Kementerian Pendidikan dan Kebudayaan Republik Indonesia – Kemdikbud merupakan salah satu kementerian dalam Pemerintah Indonesia yang menyelenggarakan urusan di bidang pendidikan anak usia dini, pendidikan dasar, pendidikan menengah, dan pendidikan masyarakat, serta pengelolaan kebudayaan.Kementerian Pendidikan dan Kebudayaan berada di bawah dan bertanggung jawab kepada Presiden. Kementerian Pendidikan dan Kebudayaan dipimpin oleh seorang Menteri Pendidikan dan Kebudayaan (Mendikbud).

Pada prakemerdekaan pendidikan bukan untuk mencerdaskan kaum pribumi, melainkan lebih pada kepentingan kolonial penjajah. Pada bagian ini, semangat menggeloraan ke-Indonesia-an begitu kental sebagai bagian dari membangun identitas diri sebagai bangsa merdeka. Karena itu tidaklah berlebihan jika instruksi menteri saat itu pun berkait dengan upaya memompa semangat perjuangan dengan mewajibkan bagi sekolah untuk mengibarkan sang merah putih setiap hari di halaman sekolah, menyanyikan lagu Indonesia Raya, hingga menghapuskan nyanyian Jepang Kimigayo.
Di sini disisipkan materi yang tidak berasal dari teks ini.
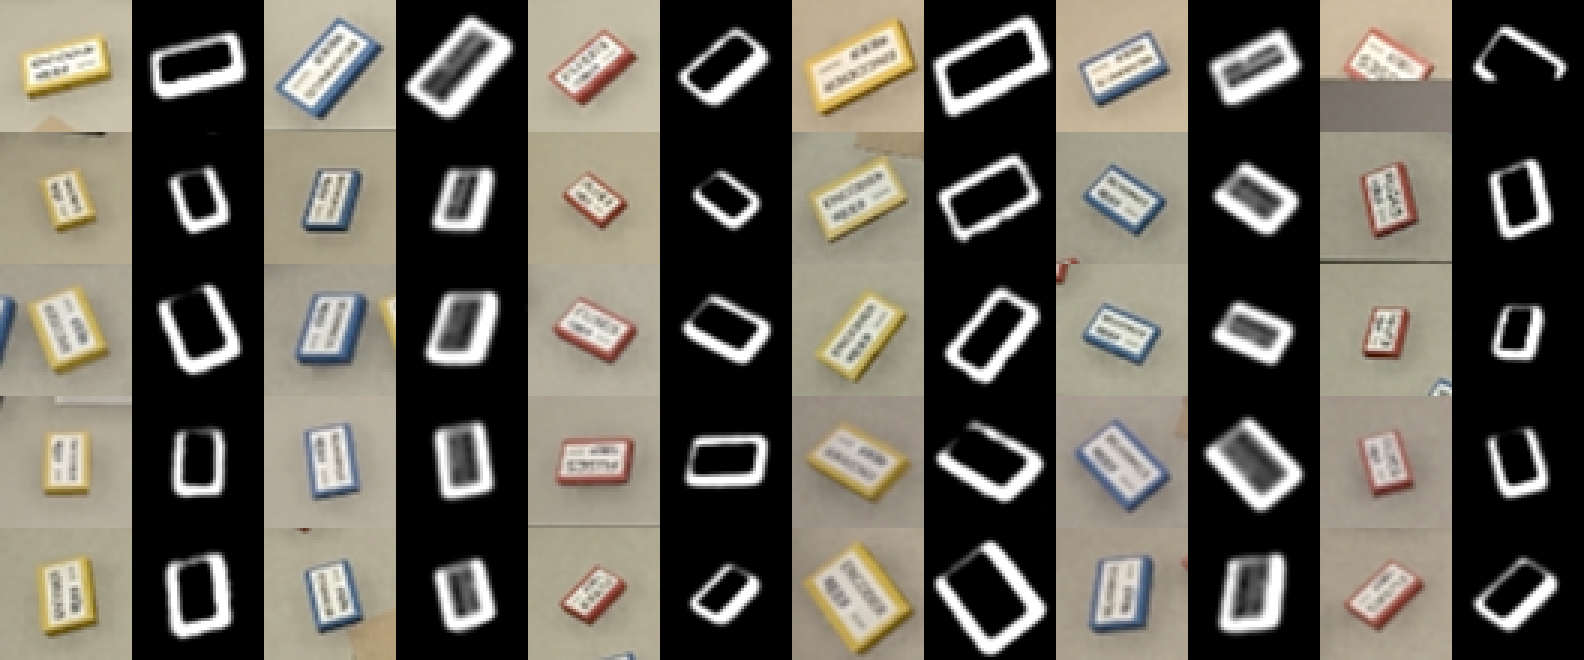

Organisasi kementerian yang saat itu masih bernama Kementerian Pengajaran pun masih sangat sederhana. Tapi kesadaran untuk menyiapkan kurikulum sudah dilakukan. Menteri Pengajaran yang pertama dalam sejarah Republik Indonesia adalah Ki Hadjar Dewantara. Pada Kabinet Syahrir I, Menteri Pengajaran dipercayakan kepada Mr. Mulia. Mr. Mulia melakukan berbagai langkah seperti meneruskan kebijakan menteri sebelumnya di bidang kurikulum berwawasan kebangsaan, memperbaiki sarana dan prasarana pendidikan, serta menambah jumlah pengajar.